Ling: If you are a new CHRO in a new company, don’t assume your experience is the best experience. You have to appreciate where people come from, why and how certain decisions were made, and be not so wedded to how you want to get things done.
When you step into a new role, you may have a lengthy list of things that you want to get done. But the really important thing is to get very clear alignment with your CEO, with your board, and with your peers in the executive committee about what’s important in the next three to four months.
The really important thing is to get very clear alignment with your CEO, with your board, and with your peers.

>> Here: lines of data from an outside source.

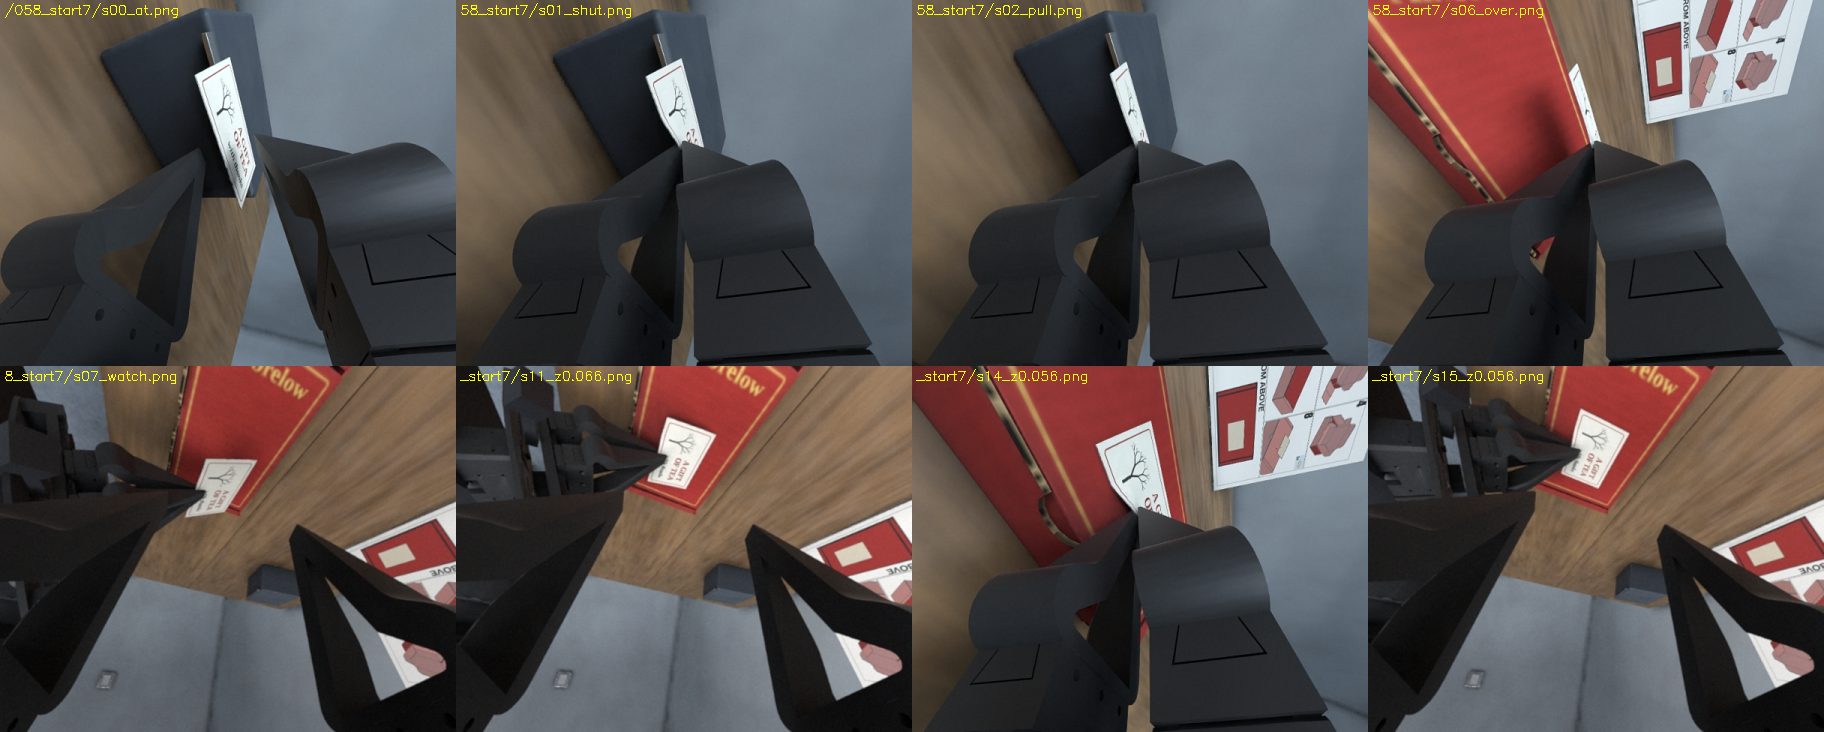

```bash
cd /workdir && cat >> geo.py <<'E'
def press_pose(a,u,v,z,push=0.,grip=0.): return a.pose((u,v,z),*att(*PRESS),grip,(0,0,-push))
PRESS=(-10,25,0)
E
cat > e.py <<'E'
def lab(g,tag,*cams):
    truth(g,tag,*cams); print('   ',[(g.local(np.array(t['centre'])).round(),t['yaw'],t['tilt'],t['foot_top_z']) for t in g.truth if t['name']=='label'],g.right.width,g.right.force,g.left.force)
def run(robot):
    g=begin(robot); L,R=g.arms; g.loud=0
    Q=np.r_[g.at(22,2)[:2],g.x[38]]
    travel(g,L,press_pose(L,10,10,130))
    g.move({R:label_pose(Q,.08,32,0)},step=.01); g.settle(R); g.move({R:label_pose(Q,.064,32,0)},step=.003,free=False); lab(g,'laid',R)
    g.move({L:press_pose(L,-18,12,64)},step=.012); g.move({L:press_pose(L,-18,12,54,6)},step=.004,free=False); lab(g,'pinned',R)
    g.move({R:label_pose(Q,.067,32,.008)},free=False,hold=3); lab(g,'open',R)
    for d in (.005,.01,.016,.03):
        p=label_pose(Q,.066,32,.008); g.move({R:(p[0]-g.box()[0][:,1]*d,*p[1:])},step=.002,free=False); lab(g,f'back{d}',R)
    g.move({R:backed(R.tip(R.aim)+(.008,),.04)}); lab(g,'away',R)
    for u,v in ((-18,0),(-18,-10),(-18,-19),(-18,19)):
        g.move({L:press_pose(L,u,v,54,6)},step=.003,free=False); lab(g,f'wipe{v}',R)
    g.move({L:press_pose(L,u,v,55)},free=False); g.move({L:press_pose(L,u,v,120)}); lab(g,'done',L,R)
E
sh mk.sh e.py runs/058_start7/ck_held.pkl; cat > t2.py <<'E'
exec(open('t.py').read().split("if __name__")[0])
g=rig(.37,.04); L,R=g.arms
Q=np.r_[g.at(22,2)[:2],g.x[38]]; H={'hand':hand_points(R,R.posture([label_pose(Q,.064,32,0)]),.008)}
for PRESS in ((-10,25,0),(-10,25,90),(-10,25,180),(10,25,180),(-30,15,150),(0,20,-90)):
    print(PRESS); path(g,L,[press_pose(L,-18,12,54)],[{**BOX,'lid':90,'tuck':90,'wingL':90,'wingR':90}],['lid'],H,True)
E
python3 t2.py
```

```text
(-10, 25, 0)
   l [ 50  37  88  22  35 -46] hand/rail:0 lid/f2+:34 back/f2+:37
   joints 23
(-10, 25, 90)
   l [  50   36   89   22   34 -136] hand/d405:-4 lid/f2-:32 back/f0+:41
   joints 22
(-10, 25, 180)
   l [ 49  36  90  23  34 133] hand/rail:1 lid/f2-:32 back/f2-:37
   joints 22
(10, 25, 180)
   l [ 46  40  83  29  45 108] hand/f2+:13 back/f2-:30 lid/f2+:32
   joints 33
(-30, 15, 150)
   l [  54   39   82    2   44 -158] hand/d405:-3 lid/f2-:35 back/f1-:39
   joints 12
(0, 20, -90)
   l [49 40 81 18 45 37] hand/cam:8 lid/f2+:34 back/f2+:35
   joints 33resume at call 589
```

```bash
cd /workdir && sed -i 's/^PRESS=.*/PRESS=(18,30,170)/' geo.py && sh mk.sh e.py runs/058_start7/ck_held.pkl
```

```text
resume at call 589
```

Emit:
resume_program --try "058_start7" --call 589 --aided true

When I joined, I needed to focus on changing our performance management approach, our compensation philosophy, and to get the board meetings and year-end processes right. If I didn’t do those things well, I wouldn’t have the entry ticket to do the big strategic things that I need to do.
And there is a lot to be done. My biggest observation since I joined Wells Fargo is the top-to-bottom transformation journey we’re on. I know the word transformation is so widely used, but I have to say that I don’t know if I have ever seen such a holistic transformation at a major company. It’s the transformation of leadership and business strategies, and delivering on our commitments to regulators and other stakeholders — even things like our go-to-market strategies, the brand, and the promise we are making to customers.
Reimer: What is your take on the Great Resignation?
Ling: I hope the Great Resignation is going to stop at some point. When does that come? I have no idea. Maybe it’s in another three or six months. But in the meantime, you just have to address the issue head-on and figure out your contingency plans and help the organization get back to normal.
I hope all of us can learn something from this about how important it is to stay very connected with your employee base. Working remotely over the past two years has weakened some of the connections, but I still believe people don’t quit jobs; they quit their managers. Maybe it’s not always true, but to a large degree, it is.
And so the types of companies that eventually will win this Great Resignation are the ones that can be very in tune to how managers lead their teams and the connections they build with them, regardless of whether people are working remotely or in the office. We have a very distributed workforce. We’re in more than 400 cities. Helping leaders stay close to their employees, even if we’re not physically together, is a big part of it.
Bryant: What are the X-factors that separate the best leaders today?
Ling: There are certain leadership attributes that probably don’t change over time. You want people with strong values and ethics, who are self-motivated, and who can learn and adapt. But a few things have become more important.
One of them is the importance of humanity. Being able to connect with others in a humble way is a huge X-factor. Another is being able to build a culture that will attract and retain the workforce of the future. They care about things beyond their job title and how much money they’re making. They want the work to be interesting. They want to be inspired and they care about purpose and the value they are adding to the community.
Being able to connect with others in a humble way is a huge X-factor.
The third one is the importance of technology. If you dial the clock back five, ten years ago, technology was viewed more as a support function. Now, technology is fully intertwined with the business strategy. Leaders don’t need to know how to code, but they do need to understand how to strategically leverage technology.
Reimer: Any final key leadership lessons?
Ling: Years ago, one of my best mentors took me aside after a long, heated discussion with a big group. She said, “Bei, when you are in this type of role, think about the ripple effect in the room after you leave.” I started to pay a lot more attention to it. The little things go a long way.